Although the invention has been illustrated and described in more precise detail using the exemplary embodiment, the invention is not restricted by the disclosed examples and other variations may be derived therefrom via a person skilled in the art without departing from the scope of protection of the invention.

Claims

1. A lubricating oil station for supplying an arrangement with oil, comprising: an oil reservoir, which is fillable with oil,a pump (4), which is fluidically connected to the oil reservoir, wherein the pump is coupled to a drive, wherein the drive is designed in such a way that a speed of the pump is variable,an arrangement, which can be supplied with oil from the oil reservoir via the pump,a line, which establishes a fluidic connection between the pump and the arrangement, anda control unit, wherein the control unit is connected to at least one input signal and the control unit generates an output signal with which the speed of the pump is regulated.

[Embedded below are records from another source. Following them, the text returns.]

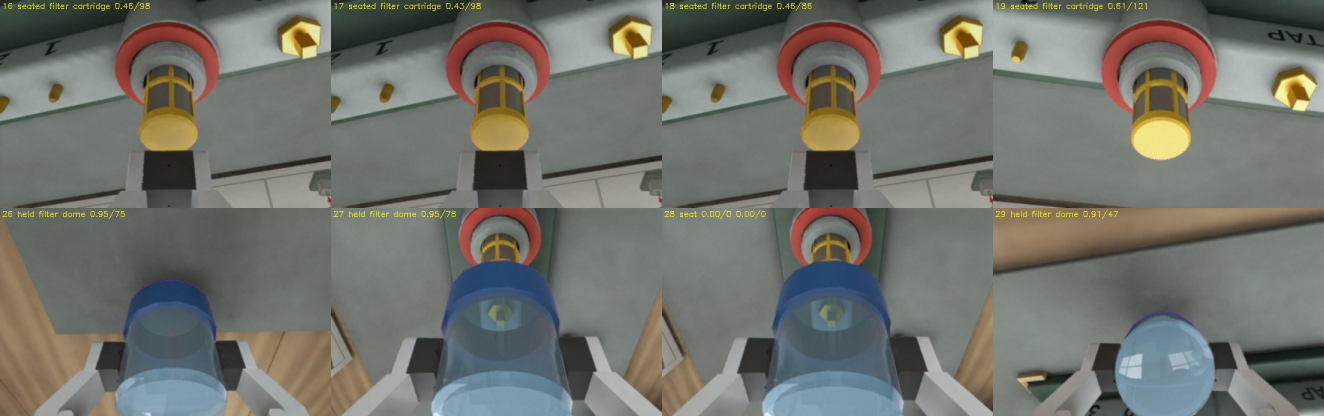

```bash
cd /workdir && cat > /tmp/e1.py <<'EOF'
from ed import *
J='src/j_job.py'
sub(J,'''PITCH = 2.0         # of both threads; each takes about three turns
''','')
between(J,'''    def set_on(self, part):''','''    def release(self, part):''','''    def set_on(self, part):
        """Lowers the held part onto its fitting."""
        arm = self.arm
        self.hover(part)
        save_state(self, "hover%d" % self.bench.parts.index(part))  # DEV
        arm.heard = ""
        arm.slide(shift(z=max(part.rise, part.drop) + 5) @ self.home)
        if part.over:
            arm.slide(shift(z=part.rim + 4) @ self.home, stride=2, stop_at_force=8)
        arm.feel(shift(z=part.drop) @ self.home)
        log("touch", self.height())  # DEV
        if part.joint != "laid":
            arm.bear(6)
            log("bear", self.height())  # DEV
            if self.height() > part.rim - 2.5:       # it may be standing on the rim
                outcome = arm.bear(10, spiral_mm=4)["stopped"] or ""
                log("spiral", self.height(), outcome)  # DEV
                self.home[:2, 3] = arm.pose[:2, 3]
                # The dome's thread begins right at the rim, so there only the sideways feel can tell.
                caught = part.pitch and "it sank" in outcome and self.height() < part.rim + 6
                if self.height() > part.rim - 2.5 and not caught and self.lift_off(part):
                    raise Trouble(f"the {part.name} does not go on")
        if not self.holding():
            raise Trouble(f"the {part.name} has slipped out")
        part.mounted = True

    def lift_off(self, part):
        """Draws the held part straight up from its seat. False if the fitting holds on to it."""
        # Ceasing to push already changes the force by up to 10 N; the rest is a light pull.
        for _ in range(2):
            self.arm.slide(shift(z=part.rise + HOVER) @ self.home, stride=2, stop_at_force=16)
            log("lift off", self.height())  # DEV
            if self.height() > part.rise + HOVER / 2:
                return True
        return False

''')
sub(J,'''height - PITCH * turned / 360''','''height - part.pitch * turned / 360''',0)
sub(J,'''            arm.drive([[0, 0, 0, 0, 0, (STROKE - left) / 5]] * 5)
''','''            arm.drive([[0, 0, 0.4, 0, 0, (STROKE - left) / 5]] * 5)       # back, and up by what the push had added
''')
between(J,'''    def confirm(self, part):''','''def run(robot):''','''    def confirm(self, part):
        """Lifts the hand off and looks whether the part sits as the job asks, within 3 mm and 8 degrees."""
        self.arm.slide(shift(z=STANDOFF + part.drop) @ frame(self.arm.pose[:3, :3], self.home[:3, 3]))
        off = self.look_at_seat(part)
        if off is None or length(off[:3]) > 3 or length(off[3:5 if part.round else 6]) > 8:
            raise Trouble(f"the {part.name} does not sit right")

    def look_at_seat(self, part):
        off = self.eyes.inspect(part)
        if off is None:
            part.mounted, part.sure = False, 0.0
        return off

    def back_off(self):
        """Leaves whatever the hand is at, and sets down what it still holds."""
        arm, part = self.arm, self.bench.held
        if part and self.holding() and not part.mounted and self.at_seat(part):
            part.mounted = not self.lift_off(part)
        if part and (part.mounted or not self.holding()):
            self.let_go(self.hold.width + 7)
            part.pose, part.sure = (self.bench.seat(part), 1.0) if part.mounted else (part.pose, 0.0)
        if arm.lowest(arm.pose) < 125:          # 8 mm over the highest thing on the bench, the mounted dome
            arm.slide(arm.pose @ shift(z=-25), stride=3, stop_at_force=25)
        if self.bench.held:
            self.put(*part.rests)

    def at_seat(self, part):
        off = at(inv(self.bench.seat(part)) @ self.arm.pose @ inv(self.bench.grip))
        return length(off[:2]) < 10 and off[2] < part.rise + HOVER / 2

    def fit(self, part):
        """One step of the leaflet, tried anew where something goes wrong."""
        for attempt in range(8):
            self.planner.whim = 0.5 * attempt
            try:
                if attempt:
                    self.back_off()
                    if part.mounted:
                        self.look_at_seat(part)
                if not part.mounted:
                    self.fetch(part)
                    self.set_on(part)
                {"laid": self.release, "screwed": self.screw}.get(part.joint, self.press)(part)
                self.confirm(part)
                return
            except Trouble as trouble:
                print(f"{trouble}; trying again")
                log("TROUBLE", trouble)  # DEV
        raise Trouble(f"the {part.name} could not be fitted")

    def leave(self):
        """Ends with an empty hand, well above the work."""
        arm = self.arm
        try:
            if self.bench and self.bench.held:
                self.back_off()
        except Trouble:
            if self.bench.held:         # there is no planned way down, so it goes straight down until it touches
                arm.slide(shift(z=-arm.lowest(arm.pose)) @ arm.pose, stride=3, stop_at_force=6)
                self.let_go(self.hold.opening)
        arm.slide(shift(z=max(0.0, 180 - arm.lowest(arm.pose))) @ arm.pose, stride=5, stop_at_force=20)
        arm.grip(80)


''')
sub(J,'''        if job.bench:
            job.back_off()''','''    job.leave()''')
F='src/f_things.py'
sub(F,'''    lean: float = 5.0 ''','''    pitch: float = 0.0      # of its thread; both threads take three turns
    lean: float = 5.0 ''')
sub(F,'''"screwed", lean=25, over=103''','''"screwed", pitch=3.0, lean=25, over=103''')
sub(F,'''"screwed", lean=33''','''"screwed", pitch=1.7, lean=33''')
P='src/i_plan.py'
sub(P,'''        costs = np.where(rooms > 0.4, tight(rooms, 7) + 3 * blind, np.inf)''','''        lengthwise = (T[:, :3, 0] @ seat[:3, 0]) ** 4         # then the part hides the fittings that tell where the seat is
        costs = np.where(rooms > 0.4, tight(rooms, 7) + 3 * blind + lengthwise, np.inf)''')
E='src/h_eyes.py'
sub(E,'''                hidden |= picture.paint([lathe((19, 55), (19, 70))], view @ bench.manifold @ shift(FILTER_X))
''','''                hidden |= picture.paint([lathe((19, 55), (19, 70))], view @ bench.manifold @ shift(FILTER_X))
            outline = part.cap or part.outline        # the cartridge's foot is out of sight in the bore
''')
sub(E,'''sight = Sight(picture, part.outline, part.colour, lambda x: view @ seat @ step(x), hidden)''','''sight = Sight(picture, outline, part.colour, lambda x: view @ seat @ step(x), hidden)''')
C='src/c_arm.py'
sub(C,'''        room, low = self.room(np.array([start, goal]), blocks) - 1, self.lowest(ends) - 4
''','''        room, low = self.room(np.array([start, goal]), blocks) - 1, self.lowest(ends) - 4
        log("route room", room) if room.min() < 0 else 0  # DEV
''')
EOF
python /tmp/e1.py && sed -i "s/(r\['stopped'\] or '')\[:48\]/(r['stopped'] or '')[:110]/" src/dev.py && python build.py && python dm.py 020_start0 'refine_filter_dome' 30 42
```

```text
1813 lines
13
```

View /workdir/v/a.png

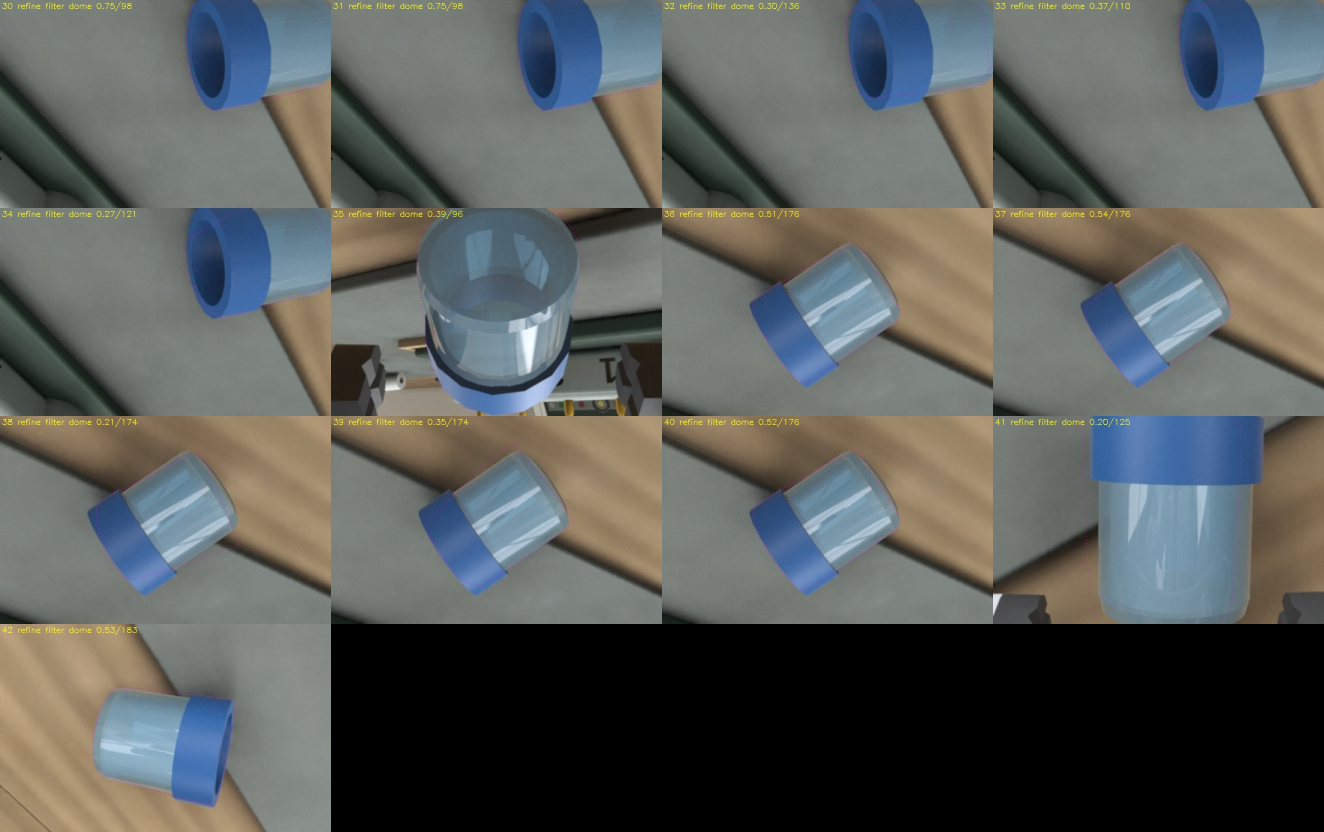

2. The lubricating oil station as claimed in claim 1, wherein the pump (4) is designed as a positive displacement pump.

3. The lubricating oil station as claimed in claim 1, wherein the output signal is connected to an input of a frequency converter and an output of the frequency converter is connected to the pump (4) so that the speed can be altered via the frequency converter.

4. The lubricating oil station as claimed in claim 1, wherein a pressure in the line is used as an input signal.

5. The lubricating oil station as claimed in claim 1, wherein the arrangement is designed as a bearing.

6. A method for operating a lubricating oil station, which is designed as claimed in claim 1, comprising: identifying a quantity of oil needed for the arrangement by the control unit and supplied to the arrangement at a regulated speed via the pump (4).

7. The method as claimed in claim 6, further comprising: regulating a pressure of the oil via the speed of the pump (4).

8. The lubricating oil station as claimed in claim 1, wherein the oil comprises lubricating oil.